Tom,
I don't think anyone has seen a meme so it can't be described. It is
usually talked about by the effect it has. The effect of a meme is that the
best ideas are passed on from one person to another.
Because memes might have a certain form or act in a certain way, it might
also be that not only the best ideas get passed on, but the best-formed
memes. That's why I don't think that looking at *how* ideas get passed on
is the best way to study memes (not as good as studying how the meme must be
structured).
I have tried to draw a picture of the way ideas interact with each other so
that certain things might happen...these "things" are the things that memes
are said to do: evolve, get passed on, and change the structure (memeplex)
of the new host in such a way that the meme gets "reproduced" by the host
(the ideas of the host organize themselves the same way that the meme was
organized).
Other offshoots of memetics complicate this picture. Perhaps there is a
memetic structure that might be called "virus" which performs one stage of
the meme's cycle (organize, infect, replicate). Saying that "If a meme is
truly as effective
as it can get, then variations will not be passed on..." only suggests that
the first stage meme (organize) should not be the only stage studied--true,
if organize were the sum-total, there would be no infestation and no
replication.
I use "meme" to indicate the first cycle--organization. I have begun to use
"virus" to indicate an infectious meme. I draw different structures to show
organization and infection. These structures are different enough--in my
mind--to make this distinction.
So, I say that a meme is ordered into a "self" unit. I say that a virus is
ordered in such a way that it hooks into another unit. Using viri and DNA,
this would be like saying that DNA evolves by changing into a virus and
infecting "itself" (or another similar unit). None of these distinctions
are disallowed by the current definition of meme (or virus)...and the
distinctions I am making do not change the purported *behavior* of a meme.

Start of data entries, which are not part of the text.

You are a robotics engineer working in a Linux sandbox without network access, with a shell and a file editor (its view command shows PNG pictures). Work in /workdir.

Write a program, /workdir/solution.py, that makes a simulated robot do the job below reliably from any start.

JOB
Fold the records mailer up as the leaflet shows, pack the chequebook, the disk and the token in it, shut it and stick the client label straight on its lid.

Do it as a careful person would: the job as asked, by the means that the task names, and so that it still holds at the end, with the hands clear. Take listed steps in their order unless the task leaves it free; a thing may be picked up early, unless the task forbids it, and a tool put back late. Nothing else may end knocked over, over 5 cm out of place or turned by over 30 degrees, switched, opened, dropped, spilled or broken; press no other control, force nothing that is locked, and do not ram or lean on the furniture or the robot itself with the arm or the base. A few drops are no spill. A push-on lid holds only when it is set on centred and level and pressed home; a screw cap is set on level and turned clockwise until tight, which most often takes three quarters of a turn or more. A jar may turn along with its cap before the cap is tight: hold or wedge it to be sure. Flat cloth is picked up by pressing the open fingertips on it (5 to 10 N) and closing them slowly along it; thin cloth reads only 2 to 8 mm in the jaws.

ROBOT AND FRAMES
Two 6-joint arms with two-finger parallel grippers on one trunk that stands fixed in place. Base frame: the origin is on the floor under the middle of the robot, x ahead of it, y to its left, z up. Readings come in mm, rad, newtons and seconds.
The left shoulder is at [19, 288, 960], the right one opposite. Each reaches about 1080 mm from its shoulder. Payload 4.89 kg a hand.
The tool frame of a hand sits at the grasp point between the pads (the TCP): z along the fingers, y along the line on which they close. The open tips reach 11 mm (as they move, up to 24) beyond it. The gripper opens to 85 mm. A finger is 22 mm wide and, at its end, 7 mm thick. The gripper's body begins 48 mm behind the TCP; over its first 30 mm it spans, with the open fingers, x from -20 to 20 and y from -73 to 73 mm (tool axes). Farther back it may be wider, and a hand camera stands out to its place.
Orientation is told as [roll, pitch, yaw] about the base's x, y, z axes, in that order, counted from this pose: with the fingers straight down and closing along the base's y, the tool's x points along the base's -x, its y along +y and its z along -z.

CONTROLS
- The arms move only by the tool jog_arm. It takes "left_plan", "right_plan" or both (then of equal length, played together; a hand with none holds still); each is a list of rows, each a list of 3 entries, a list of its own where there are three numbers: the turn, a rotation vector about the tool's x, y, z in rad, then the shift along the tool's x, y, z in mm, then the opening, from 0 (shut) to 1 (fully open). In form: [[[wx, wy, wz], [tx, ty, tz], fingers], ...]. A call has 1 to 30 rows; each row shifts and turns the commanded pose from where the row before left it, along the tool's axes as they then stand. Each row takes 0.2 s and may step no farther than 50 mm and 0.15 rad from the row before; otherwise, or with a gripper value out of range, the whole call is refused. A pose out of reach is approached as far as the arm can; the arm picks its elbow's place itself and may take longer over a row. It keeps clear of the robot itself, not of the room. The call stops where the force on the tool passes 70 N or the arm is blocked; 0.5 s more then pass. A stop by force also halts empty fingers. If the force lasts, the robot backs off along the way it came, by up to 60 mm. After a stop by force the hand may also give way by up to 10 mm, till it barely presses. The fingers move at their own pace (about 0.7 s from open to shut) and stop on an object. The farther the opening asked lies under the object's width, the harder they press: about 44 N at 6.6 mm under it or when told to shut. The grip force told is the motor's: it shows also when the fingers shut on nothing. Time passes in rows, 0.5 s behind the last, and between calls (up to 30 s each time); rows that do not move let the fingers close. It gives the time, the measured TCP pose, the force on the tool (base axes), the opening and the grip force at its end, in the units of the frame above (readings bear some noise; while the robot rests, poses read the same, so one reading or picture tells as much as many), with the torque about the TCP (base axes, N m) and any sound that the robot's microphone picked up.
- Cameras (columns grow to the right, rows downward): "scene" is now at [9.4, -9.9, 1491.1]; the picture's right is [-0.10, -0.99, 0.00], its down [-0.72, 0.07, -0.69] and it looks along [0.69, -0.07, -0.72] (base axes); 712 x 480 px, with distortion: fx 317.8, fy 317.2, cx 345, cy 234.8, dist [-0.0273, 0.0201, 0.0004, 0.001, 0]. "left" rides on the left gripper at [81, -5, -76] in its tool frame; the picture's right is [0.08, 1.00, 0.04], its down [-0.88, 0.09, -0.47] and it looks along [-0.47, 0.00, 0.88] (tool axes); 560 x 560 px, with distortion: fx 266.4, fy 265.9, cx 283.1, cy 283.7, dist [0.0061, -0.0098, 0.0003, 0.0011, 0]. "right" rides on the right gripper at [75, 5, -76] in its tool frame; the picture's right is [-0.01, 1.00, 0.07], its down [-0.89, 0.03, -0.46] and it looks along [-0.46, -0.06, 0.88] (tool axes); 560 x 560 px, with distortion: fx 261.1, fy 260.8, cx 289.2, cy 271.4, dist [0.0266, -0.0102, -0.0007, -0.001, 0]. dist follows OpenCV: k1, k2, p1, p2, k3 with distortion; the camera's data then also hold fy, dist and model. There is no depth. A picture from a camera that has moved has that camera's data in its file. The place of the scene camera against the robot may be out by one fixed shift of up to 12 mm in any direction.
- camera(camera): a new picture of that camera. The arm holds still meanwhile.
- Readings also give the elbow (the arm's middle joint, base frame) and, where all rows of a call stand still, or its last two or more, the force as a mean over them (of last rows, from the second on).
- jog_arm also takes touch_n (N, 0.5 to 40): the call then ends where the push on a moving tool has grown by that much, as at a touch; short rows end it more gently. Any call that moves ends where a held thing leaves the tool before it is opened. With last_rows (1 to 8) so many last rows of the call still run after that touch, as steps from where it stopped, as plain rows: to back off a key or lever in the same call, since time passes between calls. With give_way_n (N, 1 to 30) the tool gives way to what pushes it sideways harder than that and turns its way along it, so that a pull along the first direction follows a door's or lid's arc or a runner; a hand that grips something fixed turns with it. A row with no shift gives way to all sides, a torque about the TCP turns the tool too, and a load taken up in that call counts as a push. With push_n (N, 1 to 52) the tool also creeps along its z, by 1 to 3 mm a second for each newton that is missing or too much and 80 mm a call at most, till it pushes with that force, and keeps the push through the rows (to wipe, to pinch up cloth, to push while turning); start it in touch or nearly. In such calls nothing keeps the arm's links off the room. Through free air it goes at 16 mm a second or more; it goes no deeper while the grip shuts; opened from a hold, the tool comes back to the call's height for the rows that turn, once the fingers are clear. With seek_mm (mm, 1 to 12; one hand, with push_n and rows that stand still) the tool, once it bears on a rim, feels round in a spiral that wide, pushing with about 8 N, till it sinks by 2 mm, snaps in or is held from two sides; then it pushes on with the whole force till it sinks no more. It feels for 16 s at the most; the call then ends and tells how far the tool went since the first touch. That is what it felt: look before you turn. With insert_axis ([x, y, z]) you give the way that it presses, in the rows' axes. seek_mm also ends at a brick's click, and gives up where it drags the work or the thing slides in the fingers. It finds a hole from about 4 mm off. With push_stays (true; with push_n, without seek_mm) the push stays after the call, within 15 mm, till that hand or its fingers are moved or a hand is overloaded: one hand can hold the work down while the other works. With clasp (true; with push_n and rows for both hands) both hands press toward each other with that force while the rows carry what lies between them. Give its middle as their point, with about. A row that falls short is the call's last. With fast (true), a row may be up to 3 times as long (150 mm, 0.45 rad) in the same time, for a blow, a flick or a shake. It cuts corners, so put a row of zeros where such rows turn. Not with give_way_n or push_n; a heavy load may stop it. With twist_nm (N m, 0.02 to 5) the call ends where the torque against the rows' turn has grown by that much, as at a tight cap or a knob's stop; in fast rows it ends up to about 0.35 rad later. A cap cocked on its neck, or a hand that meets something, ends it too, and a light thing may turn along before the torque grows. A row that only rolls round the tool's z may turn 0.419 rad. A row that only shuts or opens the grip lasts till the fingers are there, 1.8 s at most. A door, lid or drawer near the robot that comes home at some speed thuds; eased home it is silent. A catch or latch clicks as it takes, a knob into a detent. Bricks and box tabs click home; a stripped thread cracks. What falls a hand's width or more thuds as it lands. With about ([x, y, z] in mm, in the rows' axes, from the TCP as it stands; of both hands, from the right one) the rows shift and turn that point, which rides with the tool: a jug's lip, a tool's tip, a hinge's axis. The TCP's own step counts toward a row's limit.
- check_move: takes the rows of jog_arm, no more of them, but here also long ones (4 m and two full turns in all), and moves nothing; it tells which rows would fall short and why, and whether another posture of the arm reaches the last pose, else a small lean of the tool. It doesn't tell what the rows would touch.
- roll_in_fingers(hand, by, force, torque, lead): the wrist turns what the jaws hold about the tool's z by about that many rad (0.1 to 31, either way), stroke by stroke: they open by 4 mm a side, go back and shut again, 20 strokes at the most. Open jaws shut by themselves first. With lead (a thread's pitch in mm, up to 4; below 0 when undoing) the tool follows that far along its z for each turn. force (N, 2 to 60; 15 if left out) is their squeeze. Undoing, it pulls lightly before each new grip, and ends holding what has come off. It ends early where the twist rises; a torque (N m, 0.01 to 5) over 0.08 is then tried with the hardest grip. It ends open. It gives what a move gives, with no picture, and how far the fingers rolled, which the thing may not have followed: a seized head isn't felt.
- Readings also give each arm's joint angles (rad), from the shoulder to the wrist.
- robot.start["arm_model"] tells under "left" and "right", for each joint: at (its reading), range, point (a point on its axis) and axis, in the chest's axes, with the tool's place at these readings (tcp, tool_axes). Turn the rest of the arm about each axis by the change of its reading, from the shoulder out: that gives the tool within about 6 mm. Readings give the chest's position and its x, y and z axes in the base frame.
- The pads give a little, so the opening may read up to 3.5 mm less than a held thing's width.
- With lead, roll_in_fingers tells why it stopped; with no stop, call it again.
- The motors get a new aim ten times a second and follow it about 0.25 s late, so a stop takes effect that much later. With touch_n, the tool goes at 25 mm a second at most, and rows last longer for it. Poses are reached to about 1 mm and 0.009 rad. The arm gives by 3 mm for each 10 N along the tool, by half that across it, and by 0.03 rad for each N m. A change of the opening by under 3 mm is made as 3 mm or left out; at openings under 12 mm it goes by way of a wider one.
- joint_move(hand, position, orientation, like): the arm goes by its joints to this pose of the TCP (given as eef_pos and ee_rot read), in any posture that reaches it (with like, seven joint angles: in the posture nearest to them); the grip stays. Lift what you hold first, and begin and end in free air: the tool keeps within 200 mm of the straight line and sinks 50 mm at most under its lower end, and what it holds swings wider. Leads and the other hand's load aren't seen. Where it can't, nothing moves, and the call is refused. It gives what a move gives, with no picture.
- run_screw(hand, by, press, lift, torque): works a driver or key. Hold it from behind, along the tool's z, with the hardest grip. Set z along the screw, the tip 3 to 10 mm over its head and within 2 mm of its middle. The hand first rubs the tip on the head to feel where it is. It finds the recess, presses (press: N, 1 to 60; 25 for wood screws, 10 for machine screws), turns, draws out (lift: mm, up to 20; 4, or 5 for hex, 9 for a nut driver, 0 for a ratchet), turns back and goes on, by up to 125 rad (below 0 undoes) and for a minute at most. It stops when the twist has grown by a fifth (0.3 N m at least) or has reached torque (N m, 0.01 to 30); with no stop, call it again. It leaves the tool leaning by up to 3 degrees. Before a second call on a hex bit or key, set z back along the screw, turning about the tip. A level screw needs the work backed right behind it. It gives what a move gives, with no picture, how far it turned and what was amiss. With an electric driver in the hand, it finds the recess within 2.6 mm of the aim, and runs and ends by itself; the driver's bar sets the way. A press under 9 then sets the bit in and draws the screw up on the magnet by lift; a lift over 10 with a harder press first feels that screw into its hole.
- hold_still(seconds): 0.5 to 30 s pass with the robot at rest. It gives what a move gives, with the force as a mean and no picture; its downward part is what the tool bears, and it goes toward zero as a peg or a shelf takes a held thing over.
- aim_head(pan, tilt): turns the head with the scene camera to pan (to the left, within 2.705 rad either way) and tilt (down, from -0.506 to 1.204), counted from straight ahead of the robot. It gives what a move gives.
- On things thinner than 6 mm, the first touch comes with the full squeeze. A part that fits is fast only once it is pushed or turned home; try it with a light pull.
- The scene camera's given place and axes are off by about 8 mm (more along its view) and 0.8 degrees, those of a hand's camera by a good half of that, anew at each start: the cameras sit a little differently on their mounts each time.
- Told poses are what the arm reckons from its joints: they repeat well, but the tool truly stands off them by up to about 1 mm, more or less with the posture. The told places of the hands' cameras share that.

I HAVE drawn the structures which would allow for order, transfer, and
replication of these units. I refer to these charts to describe why or why
not the suggestions brought up by members of this list would or would not
work. I have no problem with saying that a meme can be explained by
observing its behavior--transmitting ideas; however, I do not think that the
best interest of memetics is served by saying that the meme IS the idea itself.